Rockwell fue una persona profundamente reflexiva, se sabe que sufría pequeñas depresiones constantes, y también grandes crisis de autoconfianza con respecto a su trabajo. No se sentía integrado en las corrientes artísticas de la época.
La ilustración había pasado a ser un arte poco valorado en el sentido artístico, el artista se quejaba de que “nunca iba a poder crear una gran obra, una obra maestra”. Se sentía inseguro al ver la creación de otros pintores, a pesar de todo, siempre intentó ser coherente consigo mismo:
“La historia de mi vida es, en realidad, la historia de mis cuadros y cómo los hice. Porque, de un modo u otro, todo cuanto jamás haya visto o hecho está en mis cuadros”
Independientemente de lo que sintiera, de sus dudas, y su infravaloración cuando se comparaba con otros pintores de su tiempo a los que admiraba, no tenía nada que envidiarles.
Rockwell, era un pintor-ilustrador básicamente realista, su excepcional facilidad para el dibujo y el detalle y su perspicacia y poder de observación, le convirtieron en un gran artista.
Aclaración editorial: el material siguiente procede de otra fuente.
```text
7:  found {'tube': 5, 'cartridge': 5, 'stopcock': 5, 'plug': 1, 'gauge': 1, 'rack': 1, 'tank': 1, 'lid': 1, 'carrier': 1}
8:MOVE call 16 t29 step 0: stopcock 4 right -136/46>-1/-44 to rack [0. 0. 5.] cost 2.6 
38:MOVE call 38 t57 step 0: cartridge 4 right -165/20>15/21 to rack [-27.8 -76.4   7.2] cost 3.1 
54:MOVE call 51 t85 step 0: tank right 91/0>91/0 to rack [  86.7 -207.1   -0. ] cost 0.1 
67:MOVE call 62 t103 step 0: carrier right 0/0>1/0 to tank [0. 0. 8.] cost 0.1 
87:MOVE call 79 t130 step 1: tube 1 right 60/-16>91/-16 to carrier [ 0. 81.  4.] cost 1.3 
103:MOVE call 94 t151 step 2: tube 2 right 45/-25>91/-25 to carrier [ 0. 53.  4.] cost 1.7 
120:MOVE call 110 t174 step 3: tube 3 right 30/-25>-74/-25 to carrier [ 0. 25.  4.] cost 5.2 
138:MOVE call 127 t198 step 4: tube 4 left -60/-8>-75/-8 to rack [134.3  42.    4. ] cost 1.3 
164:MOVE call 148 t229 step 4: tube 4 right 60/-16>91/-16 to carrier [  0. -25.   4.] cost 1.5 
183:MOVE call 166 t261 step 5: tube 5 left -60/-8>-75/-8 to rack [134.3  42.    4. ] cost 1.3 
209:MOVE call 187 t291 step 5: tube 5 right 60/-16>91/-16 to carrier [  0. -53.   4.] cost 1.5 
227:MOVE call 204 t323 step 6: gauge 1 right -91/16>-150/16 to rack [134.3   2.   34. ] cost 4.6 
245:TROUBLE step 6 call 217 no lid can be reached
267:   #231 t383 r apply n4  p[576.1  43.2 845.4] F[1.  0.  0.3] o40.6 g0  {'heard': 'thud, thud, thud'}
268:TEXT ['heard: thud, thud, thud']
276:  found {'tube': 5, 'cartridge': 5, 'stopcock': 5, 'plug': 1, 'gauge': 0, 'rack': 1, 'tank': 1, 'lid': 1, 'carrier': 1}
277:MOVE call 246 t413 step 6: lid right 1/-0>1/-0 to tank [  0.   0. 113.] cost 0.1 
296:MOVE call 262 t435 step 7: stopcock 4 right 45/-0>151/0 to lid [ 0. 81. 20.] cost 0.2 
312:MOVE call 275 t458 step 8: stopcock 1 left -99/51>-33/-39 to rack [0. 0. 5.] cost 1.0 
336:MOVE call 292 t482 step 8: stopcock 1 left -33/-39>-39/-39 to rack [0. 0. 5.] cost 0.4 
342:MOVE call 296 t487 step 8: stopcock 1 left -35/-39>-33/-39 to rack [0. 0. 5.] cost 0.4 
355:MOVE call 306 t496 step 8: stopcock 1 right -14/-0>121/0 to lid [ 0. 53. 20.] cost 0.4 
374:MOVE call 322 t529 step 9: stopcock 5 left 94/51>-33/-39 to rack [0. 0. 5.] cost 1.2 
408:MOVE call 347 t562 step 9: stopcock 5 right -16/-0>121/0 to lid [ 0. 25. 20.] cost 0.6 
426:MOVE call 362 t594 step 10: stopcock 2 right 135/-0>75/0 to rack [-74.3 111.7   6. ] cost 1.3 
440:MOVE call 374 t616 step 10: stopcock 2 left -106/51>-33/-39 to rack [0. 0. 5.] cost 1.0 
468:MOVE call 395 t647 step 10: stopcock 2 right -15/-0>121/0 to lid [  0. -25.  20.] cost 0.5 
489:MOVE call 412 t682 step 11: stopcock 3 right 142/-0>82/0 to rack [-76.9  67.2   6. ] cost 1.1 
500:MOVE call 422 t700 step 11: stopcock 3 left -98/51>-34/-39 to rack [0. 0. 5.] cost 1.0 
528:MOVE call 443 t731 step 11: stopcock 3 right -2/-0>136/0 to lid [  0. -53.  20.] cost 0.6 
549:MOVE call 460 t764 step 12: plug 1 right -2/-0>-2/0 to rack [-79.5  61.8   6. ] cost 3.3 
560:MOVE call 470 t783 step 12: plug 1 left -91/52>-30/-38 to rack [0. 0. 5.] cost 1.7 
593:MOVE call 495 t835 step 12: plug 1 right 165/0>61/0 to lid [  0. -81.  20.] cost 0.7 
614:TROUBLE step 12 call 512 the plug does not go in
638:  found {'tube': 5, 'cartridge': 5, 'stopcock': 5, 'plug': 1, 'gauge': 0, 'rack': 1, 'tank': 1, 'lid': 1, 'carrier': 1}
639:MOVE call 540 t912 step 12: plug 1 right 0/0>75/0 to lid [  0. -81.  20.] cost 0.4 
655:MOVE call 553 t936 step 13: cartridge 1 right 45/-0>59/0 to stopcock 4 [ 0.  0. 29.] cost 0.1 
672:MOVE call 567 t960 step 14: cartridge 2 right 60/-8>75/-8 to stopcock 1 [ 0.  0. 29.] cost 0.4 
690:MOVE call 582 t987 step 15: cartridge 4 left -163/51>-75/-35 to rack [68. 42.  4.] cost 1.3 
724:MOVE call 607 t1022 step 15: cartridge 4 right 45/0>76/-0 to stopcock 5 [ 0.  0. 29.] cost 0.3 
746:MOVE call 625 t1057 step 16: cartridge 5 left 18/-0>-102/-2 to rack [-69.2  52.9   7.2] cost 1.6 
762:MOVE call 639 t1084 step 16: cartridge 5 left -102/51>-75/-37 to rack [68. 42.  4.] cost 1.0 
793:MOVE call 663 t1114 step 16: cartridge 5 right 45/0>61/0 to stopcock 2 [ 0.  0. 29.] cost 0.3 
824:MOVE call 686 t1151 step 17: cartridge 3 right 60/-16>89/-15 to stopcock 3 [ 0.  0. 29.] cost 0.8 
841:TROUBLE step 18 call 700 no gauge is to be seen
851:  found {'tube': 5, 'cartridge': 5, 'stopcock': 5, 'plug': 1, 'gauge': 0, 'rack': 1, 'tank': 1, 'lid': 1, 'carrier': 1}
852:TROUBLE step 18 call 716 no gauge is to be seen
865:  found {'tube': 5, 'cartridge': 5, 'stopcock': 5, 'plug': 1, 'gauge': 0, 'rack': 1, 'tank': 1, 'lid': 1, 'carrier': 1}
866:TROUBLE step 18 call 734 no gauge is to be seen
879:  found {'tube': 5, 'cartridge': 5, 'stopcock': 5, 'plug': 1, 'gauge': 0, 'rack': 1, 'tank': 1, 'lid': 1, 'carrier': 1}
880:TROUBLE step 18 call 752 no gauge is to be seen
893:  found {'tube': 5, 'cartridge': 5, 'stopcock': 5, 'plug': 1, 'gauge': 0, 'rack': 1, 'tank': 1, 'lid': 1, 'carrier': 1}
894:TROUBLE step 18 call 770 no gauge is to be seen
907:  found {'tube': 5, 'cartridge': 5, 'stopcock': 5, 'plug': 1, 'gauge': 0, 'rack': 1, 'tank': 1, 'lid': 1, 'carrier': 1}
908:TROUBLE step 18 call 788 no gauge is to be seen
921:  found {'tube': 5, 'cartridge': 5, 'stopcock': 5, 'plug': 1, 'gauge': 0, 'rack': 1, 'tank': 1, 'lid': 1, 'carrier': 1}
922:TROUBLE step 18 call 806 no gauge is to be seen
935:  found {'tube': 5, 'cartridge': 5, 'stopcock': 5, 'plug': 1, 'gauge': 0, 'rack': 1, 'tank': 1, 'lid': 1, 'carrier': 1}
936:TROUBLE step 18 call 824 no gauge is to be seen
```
En cada una de sus obras hay plasmado un relato, una historia completa de una situación cargada de cotidianidad y psicología.
Recuerdo haber visto ilustraciones de Rockwell cuando era niño, aunque fuera a nivel publicitario, sin embargo actualmente me parece un artista desconocido en España.
Tiene una obra inmensa, yo buscaría un poco, y estoy seguro que sus temas, su estética, su humor y su ternura como mínimo, os hará sonreír.